While mining has not been undertaken in the East for some time, the extensive mining that occurred in the 1800s still impacts residents. For example, poorly conceived mine shafts that were not registered at the time have been known to reopen leaving holes in the ground. This is particularly true of properties around Black Hill as well as on the Hill itself, where walkers should not stray from established paths. Mullock piles, containing mine tailings, were once dispersed in order to flatten land for residential dwellings. This has led to elevated arsenic levels in the soil which necessitates residents in certain areas growing fruit and vegetables in elevated garden beds. Some lots on Morres Street North are still vacant because of the contamination.

==Facilities==
===Parks and commons===
Ballarat East is home to many parks, commons and reserves, as well as a golf course and historic oval. The parks include: Eastern Oval, once the only such park, Ballarat Wildlife Park, McKenzie Reserve, Len T. Fraser Reserve, Pennywright Park, Railway Reserve and Webb Avenue Park.

===Sporting===
At its furthest west point, East Ballarat is home to the historic Eastern Oval, with its Edwardian grandstands. The oval hosts Australian rules football and cricket matches and is the home of the Ballarat Cricket Association. The stadium is also home to the East Point Football Club of the Ballarat Football League and also the Golden Point Cricket Club and has been mooted as a potential Australian Football League venue. The recreational facility also includes netball courts, as well as the lawn bowls club, Ballarat East Bowling Club and other club facilities. Golfers play at the course of the Mount Xavier Golf Club on Fortune Street.

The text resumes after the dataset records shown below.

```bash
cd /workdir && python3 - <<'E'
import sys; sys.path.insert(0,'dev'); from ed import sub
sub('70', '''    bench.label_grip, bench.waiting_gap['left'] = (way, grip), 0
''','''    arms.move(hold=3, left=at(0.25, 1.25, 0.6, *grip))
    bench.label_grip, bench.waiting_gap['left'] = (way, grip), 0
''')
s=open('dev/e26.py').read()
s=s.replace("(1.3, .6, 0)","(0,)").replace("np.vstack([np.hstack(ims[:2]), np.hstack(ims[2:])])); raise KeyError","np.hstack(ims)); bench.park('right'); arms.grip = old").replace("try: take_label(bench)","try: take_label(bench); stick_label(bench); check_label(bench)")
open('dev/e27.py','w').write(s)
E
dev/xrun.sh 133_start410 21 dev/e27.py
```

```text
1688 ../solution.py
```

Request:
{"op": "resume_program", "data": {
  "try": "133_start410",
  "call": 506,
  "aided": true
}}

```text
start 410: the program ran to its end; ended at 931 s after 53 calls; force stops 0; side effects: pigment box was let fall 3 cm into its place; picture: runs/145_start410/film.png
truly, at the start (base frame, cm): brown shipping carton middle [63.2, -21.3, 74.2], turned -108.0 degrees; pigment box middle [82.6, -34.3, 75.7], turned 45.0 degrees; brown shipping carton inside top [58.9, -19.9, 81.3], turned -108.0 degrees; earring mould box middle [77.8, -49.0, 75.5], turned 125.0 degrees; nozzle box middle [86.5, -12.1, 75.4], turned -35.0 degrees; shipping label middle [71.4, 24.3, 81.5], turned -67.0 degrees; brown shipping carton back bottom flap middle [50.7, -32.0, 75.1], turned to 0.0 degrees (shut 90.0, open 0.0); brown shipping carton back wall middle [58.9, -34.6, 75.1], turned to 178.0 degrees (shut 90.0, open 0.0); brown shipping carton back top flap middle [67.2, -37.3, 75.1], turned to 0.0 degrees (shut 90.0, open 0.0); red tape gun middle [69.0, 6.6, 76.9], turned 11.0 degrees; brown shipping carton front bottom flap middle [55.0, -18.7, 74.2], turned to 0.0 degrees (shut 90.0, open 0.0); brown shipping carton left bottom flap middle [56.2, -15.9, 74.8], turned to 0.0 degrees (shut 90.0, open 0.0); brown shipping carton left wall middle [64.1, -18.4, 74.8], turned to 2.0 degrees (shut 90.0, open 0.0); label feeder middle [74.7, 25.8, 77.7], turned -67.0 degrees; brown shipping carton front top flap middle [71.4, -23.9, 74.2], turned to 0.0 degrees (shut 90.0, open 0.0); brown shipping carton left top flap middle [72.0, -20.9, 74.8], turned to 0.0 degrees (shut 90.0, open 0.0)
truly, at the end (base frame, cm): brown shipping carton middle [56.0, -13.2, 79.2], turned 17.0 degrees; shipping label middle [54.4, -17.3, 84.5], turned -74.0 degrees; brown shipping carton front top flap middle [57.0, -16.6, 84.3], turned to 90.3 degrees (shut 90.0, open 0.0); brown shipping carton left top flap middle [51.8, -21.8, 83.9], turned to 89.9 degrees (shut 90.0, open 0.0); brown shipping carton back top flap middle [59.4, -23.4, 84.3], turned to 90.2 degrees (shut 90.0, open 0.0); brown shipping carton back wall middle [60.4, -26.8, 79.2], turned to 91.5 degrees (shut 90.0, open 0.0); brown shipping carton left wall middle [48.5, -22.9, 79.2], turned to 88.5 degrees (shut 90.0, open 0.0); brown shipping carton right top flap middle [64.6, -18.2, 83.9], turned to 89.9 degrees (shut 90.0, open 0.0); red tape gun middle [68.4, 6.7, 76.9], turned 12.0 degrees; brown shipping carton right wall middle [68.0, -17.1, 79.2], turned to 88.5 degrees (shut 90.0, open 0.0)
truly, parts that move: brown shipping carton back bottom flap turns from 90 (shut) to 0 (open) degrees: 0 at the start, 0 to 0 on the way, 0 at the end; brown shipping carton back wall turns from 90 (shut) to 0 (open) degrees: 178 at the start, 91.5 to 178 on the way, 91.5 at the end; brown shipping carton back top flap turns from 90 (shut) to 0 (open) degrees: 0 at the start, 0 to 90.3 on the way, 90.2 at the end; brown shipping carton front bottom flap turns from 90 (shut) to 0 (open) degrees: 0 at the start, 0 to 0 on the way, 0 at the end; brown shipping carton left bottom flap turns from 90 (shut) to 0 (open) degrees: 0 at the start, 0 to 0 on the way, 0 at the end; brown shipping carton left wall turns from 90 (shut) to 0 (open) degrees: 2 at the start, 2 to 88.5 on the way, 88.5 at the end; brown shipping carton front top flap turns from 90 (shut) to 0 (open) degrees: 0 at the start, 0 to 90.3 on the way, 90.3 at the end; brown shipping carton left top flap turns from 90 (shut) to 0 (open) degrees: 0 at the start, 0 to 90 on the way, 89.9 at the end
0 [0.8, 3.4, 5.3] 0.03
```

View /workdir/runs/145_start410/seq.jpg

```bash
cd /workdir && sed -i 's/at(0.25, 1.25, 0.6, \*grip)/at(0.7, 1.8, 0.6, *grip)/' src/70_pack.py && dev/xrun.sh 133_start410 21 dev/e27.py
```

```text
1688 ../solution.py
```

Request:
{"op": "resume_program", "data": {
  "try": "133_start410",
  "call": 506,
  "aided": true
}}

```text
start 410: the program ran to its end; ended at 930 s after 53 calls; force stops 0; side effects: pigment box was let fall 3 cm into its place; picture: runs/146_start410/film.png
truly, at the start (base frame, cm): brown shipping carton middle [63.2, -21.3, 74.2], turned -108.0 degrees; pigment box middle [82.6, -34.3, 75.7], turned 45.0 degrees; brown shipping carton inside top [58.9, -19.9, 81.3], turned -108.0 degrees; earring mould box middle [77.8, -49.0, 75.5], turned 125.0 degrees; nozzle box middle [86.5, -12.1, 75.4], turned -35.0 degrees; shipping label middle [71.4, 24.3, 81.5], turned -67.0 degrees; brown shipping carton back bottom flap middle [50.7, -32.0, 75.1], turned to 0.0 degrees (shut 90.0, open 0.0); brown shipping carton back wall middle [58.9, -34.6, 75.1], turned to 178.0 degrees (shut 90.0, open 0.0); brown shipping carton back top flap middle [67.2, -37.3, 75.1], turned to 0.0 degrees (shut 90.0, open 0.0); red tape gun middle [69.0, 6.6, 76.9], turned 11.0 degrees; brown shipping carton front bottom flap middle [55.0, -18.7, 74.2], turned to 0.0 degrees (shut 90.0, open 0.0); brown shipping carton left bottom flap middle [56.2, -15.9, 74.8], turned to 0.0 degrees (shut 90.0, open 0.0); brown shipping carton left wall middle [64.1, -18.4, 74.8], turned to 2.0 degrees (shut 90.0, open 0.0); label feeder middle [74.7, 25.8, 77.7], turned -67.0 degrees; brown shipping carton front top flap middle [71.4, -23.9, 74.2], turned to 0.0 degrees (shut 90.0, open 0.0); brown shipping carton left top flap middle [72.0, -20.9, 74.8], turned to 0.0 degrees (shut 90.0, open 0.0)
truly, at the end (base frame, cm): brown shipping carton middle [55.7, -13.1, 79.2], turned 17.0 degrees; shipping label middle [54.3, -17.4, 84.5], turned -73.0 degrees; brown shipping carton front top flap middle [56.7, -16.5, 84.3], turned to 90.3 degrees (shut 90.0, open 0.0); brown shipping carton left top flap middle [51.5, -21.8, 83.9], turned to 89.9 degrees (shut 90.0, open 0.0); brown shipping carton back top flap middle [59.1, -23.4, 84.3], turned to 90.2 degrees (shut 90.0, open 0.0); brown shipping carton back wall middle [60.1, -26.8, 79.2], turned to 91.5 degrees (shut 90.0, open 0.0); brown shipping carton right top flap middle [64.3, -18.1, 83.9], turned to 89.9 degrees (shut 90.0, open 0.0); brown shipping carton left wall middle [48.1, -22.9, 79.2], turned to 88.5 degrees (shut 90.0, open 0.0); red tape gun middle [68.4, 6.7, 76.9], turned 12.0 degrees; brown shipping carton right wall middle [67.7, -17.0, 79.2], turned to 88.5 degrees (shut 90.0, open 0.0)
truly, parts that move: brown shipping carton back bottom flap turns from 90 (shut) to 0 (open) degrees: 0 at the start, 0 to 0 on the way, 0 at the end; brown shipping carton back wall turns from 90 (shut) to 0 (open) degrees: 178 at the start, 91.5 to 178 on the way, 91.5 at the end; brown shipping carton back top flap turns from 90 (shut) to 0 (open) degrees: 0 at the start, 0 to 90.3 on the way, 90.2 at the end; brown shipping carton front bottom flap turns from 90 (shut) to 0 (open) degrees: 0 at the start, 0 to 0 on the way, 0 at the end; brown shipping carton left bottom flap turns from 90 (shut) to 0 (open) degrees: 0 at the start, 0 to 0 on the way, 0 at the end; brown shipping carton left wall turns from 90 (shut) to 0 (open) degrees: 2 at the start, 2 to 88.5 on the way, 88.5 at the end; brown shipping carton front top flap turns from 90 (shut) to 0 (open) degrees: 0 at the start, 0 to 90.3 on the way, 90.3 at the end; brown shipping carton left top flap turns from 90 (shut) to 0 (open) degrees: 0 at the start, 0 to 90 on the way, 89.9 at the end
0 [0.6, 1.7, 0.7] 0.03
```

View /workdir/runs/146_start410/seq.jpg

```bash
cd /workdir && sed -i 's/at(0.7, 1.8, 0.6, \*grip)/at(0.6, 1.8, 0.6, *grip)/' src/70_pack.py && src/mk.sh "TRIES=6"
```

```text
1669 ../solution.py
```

===Ballarat Community Garden===
Created in 2004, the community garden is located on the corner of Queen Street and Dyte Parade - near the old site of the old railway station - and is managed by the Ballarat City Council. Members have access to their own 3x3 metre bed, as well as sheds, toilets and chook yard. An annual harvest festival in autumn is held where locals can buy plants and produce.

===Transport===
The main form of transport is the automobile, as well as V/Line trains for commuters to Melbourne. The suburb has several key collector roads. The largest road is Victoria Street (named for Queen Victoria), a dual carriageway which forms the main eastern entrance to Ballarat. In the north is Humffray Street (named for local politician John Basson Humffray), which forms a major east–west route. In the west is Main Road and Barkly Street (named for the Victorian governor Sir Henry Barkly). Along the south is another major east–west route, Eureka Street. Buses provide the only means of public transport and several services are available. Route 8 (Eureka) and 9 (Canadian) travel along Eureka Street, while Route 7 (Brown Hill) service runs along Humffray and Victoria Streets. Route 10 (Buninyong) services part of the western edge along Main Road. Although the Ballarat-Melbourne railway runs the length of the suburb, the local railway station, once an important interchange, located near the Humffray Street level crossing, was closed in the 1960s and has been largely demolished. Ballarat railway station is located near the eastern boundary of Ballarat East and provides regular services to Ararat (The Overland to Adelaide), Maryborough and Melbourne Southern Cross.

=== Education and community ===
Ballarat East is home to Barkly Square, a community centre focusing on education, training and employment outcomes in the Central Highlands and surrounding regions.

The City of Ballarat, in partnership with BGT completed consultations with local community to design an integrated landscape plan and a vision for the site.